Impact of Invasive Plants on Detrital Food WebsEPA Grant Number: F6F21394
Title: Impact of Invasive Plants on Detrital Food Webs
Investigators: Wolkovich, Elizabeth
Institution: Dartmouth College
EPA Project Officer: Jones, Brandon
Project Period: September 1, 2006 through September 1, 2009
Project Amount: $111,172
RFA: STAR Graduate Fellowships (2006) RFA Text | Recipients Lists
Research Category: Ecological Indicators/Assessment/Restoration , Academic Fellowships , Fellowship - Ecology
Systems undergoing conversion from one dominant plant type to another experience a number of alterations, including changes in physical structure, nutrient availability, and spatial and temporal patterning of resources.
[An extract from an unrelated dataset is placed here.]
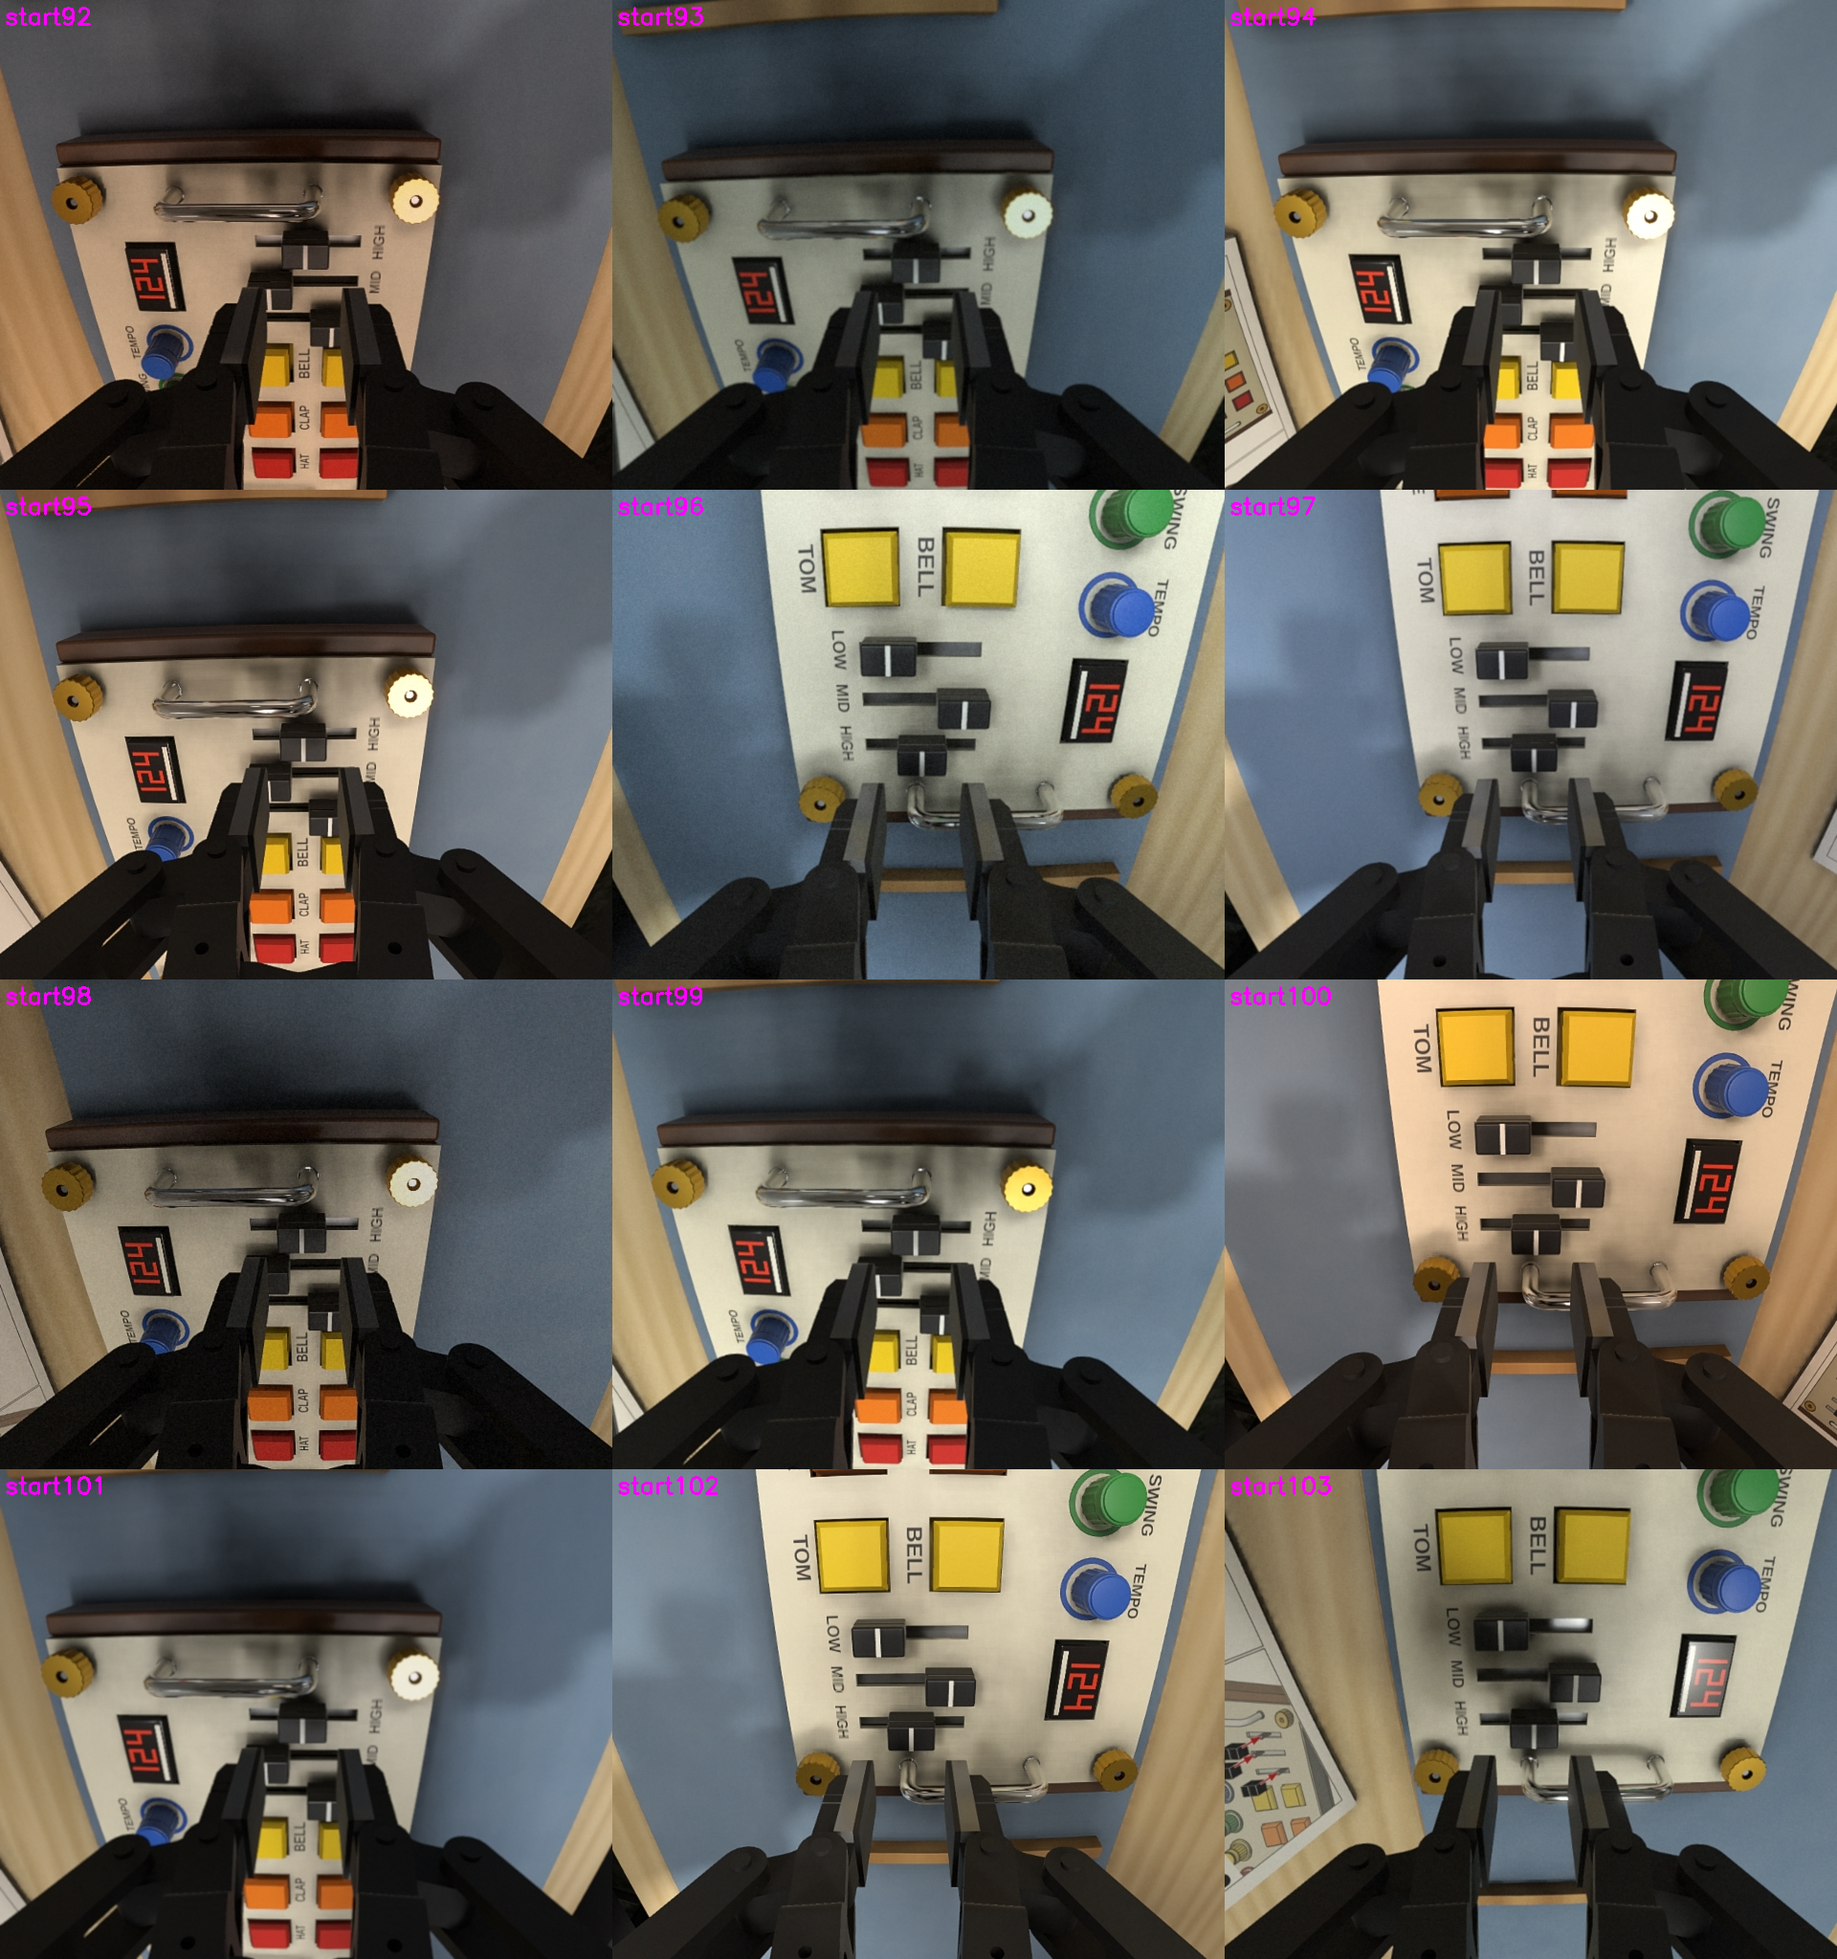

These changes are produced by both the living plant and its litter, which can comprise the major portion of a system’s detritus, the pathway through which over 90% of all system energy flows. Studies on invasive plants have often found their litter to be of generally better quality than native plants’ and important a posteriori, but little work has explicitly examined both the community and ecosystem impacts of non-native litter. I am asking a number of questions, including: How do changes in detritus associated with landscape conversion from one functional type to another alter detritus-based food webs and related ecosystem functioning? How do dramatic shifts in detrital quality and quantity alter higher trophic levels of the detrital (“brown”) and grazing (“green”) webs?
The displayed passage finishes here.